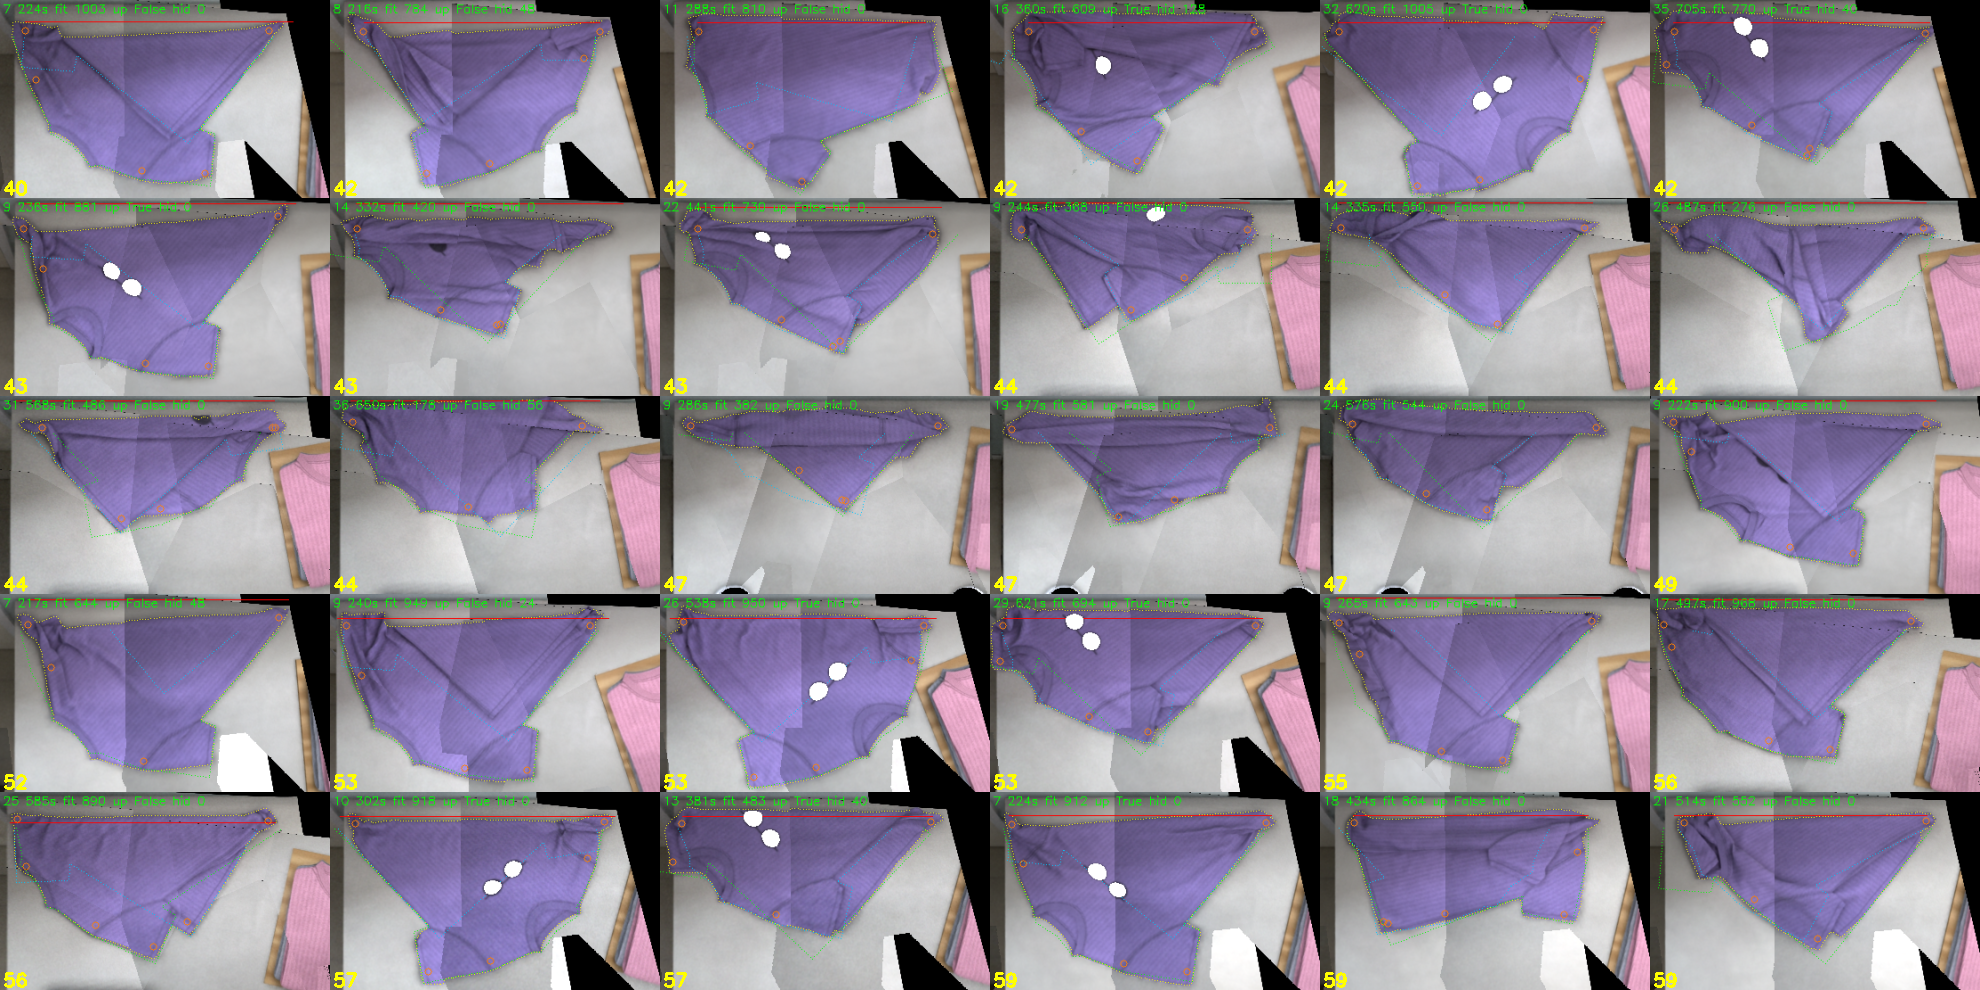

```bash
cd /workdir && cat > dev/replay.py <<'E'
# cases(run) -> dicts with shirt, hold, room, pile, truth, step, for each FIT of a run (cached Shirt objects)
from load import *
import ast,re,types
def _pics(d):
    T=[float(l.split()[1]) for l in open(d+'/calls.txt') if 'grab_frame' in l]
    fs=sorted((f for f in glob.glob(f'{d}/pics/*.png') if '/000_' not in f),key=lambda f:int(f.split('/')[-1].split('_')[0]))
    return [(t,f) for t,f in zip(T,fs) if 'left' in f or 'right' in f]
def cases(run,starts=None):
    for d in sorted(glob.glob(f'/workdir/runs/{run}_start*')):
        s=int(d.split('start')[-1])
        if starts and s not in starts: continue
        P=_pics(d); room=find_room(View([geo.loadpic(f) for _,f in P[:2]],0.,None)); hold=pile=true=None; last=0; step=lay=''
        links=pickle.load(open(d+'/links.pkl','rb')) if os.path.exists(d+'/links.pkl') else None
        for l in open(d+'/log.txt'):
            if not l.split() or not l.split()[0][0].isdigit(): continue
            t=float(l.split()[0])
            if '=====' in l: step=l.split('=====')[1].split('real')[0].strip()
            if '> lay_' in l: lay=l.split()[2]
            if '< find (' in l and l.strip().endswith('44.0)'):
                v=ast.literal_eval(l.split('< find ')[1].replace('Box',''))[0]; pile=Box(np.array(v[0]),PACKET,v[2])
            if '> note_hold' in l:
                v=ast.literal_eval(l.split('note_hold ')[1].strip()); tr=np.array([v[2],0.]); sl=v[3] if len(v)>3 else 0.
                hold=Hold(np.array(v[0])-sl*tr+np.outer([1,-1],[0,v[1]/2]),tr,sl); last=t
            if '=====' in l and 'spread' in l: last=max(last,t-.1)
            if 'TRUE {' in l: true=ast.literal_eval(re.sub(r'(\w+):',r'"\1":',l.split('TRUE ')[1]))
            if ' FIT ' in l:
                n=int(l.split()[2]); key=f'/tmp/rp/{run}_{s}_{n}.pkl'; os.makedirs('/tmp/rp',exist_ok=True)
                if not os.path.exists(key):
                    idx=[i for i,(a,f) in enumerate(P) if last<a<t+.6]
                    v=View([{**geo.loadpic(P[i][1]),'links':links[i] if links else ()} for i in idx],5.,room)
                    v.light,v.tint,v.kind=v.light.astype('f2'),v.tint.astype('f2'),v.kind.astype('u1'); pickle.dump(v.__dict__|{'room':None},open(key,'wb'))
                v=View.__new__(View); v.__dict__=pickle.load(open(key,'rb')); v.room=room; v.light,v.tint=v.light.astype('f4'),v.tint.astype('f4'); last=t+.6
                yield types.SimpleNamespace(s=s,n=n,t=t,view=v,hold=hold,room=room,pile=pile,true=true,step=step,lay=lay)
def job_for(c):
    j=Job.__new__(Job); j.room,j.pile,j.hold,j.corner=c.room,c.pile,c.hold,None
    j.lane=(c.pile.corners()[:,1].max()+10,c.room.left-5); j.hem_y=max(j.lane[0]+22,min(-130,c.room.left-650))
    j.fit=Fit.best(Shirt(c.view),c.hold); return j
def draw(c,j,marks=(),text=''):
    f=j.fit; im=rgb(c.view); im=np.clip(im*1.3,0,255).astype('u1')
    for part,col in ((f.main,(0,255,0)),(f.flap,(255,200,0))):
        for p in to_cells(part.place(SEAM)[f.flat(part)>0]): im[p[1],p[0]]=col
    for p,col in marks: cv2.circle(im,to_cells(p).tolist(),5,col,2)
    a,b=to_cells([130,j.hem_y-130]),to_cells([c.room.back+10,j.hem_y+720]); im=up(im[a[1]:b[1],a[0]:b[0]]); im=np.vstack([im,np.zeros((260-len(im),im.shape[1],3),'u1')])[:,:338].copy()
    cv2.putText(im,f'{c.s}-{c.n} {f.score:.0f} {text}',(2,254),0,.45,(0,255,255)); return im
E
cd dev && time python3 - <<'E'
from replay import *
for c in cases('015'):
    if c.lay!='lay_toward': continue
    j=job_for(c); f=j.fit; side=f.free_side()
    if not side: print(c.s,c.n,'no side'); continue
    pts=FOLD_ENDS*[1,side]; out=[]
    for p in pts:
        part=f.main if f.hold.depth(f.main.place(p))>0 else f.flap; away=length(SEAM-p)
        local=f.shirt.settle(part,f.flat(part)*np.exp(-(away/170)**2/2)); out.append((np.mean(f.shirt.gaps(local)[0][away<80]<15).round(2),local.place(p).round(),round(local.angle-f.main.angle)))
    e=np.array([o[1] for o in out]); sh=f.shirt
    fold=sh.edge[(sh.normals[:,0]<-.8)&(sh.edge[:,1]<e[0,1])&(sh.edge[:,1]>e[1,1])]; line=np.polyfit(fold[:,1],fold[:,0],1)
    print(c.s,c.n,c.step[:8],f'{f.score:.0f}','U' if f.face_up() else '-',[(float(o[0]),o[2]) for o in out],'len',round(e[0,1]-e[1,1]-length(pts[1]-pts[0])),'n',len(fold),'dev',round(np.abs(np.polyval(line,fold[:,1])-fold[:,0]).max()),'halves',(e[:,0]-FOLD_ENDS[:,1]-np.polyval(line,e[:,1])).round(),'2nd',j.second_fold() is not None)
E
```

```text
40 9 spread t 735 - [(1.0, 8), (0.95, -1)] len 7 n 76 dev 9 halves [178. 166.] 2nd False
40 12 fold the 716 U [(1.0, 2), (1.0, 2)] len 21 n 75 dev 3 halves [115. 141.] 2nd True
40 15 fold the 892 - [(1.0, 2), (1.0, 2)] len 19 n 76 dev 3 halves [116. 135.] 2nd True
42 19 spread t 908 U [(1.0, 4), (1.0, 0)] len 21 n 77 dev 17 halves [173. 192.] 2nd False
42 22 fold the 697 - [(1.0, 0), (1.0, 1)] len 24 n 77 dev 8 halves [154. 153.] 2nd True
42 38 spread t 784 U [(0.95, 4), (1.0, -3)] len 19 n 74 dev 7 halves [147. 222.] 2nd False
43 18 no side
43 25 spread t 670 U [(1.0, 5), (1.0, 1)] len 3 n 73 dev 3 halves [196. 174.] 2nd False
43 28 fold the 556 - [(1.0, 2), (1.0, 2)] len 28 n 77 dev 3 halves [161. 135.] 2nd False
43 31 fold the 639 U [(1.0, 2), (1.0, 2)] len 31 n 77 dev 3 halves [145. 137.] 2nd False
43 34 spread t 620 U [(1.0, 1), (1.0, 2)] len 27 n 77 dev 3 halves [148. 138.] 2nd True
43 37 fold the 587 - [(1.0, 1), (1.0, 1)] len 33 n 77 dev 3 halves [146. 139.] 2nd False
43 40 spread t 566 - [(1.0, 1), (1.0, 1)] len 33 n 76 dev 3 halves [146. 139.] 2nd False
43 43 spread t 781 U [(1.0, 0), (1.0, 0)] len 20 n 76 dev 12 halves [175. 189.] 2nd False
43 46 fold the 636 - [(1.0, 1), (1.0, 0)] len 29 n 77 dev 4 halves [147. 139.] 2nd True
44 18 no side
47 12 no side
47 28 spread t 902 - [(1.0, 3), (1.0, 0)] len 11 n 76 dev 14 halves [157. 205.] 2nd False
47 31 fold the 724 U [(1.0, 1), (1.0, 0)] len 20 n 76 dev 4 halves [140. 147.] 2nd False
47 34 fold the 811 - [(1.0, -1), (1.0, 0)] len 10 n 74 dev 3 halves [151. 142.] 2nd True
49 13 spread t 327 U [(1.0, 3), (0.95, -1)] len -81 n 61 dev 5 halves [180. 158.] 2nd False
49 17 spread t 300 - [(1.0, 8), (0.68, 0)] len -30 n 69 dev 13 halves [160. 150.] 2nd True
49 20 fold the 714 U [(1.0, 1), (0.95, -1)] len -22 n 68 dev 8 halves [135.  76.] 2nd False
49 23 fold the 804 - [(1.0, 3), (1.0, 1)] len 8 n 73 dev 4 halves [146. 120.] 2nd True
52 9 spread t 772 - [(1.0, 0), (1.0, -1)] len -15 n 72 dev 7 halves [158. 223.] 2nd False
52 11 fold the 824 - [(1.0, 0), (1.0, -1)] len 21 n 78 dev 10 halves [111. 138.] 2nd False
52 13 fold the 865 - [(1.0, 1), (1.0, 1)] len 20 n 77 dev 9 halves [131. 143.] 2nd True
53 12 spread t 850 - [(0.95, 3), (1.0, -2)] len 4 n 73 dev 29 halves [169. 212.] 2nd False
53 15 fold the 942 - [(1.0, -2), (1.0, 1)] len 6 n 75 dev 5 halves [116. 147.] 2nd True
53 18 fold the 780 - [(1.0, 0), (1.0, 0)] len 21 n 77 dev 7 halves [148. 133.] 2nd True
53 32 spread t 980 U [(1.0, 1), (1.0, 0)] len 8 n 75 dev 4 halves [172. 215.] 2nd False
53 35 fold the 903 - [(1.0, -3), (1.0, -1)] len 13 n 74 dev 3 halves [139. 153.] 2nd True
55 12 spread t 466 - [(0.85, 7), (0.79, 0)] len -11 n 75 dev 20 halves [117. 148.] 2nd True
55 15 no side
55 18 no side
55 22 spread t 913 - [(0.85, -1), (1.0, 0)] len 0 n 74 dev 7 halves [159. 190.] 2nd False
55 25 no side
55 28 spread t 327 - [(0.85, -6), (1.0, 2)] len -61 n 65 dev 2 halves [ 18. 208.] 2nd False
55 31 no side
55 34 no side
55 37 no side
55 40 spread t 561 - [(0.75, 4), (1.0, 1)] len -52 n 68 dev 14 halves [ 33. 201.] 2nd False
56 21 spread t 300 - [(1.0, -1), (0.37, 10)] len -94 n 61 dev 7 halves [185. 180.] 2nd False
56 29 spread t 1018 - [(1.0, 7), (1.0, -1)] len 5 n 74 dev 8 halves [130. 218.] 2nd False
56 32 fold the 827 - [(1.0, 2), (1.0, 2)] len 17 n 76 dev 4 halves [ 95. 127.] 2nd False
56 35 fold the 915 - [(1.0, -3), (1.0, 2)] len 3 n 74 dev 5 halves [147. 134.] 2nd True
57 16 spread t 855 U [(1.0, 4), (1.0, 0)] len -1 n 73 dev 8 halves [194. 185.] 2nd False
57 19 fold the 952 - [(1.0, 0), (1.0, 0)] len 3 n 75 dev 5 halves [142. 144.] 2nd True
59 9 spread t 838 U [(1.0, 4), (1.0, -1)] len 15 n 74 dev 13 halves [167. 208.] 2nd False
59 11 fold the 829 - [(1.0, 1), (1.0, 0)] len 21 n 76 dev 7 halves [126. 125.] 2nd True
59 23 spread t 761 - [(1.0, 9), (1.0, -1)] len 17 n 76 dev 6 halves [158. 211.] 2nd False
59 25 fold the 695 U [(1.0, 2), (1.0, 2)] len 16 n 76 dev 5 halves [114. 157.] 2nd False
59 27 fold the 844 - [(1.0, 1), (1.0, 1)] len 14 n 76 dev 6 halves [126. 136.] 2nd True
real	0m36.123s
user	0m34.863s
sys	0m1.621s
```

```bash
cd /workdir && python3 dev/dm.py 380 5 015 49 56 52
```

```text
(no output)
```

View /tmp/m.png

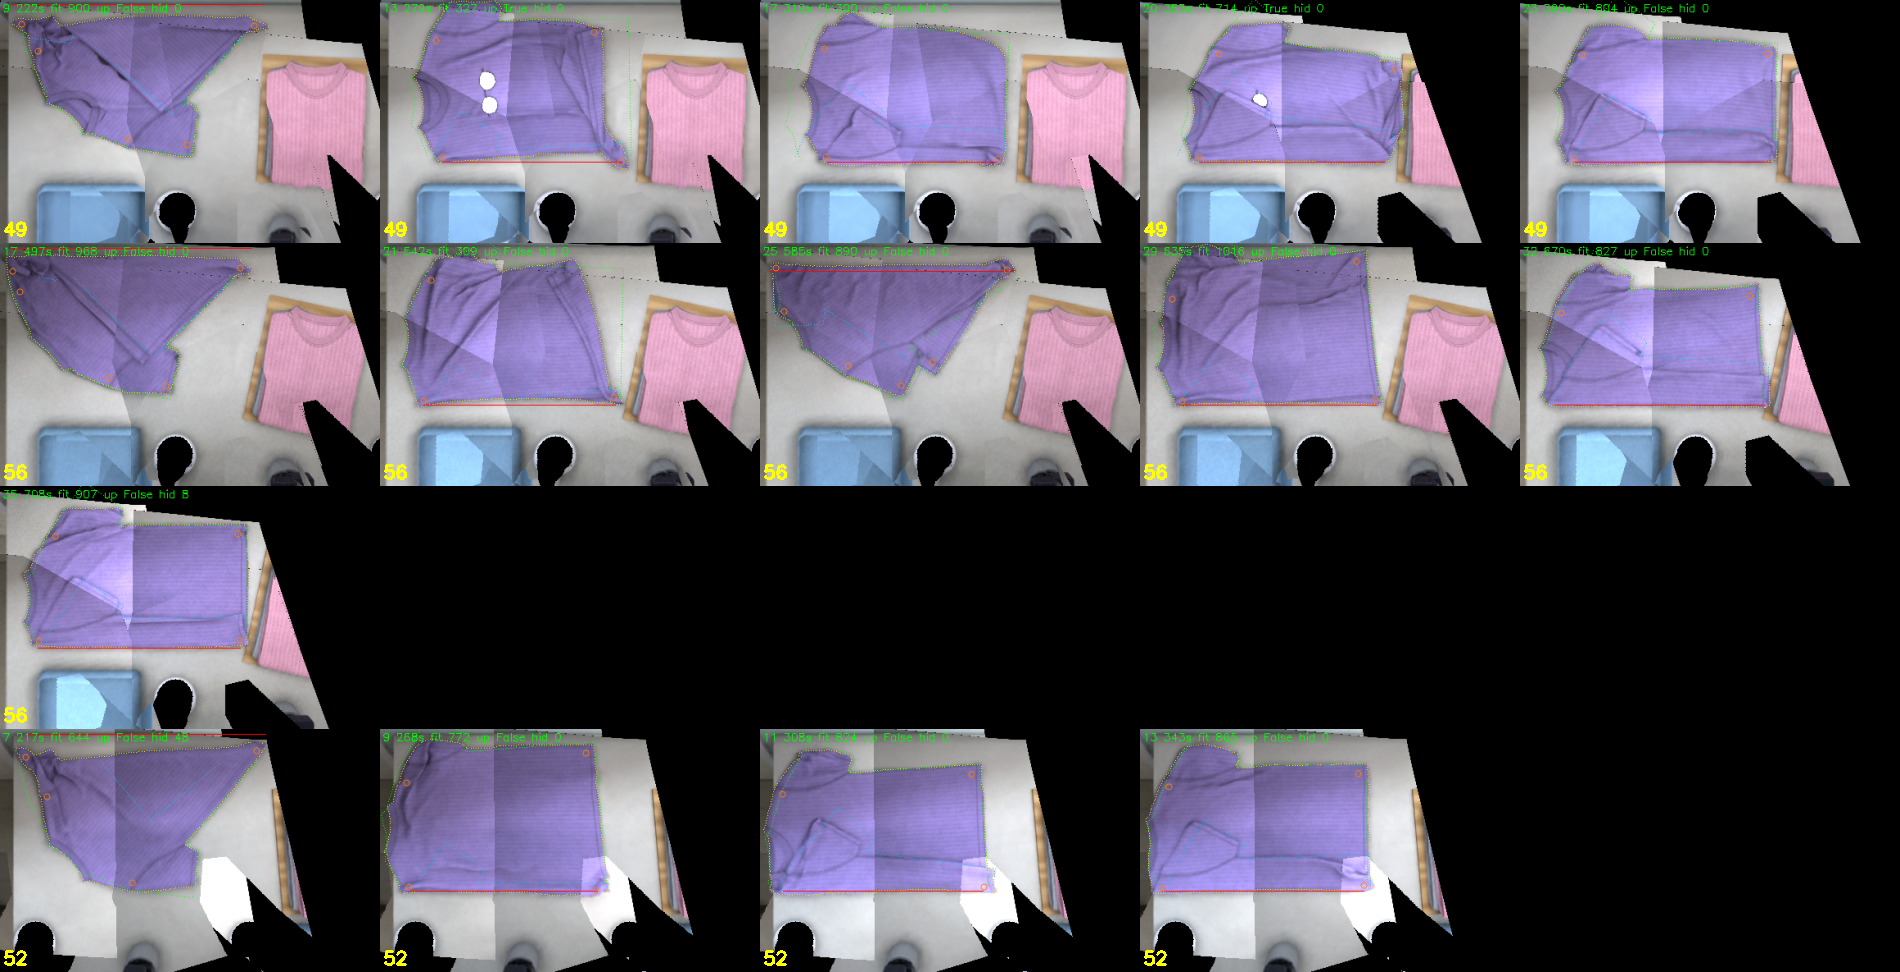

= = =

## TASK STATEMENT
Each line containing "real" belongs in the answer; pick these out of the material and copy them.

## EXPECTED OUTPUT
            if '=====' in l: step=l.split('=====')[1].split('real')[0].strip()
real	0m36.123s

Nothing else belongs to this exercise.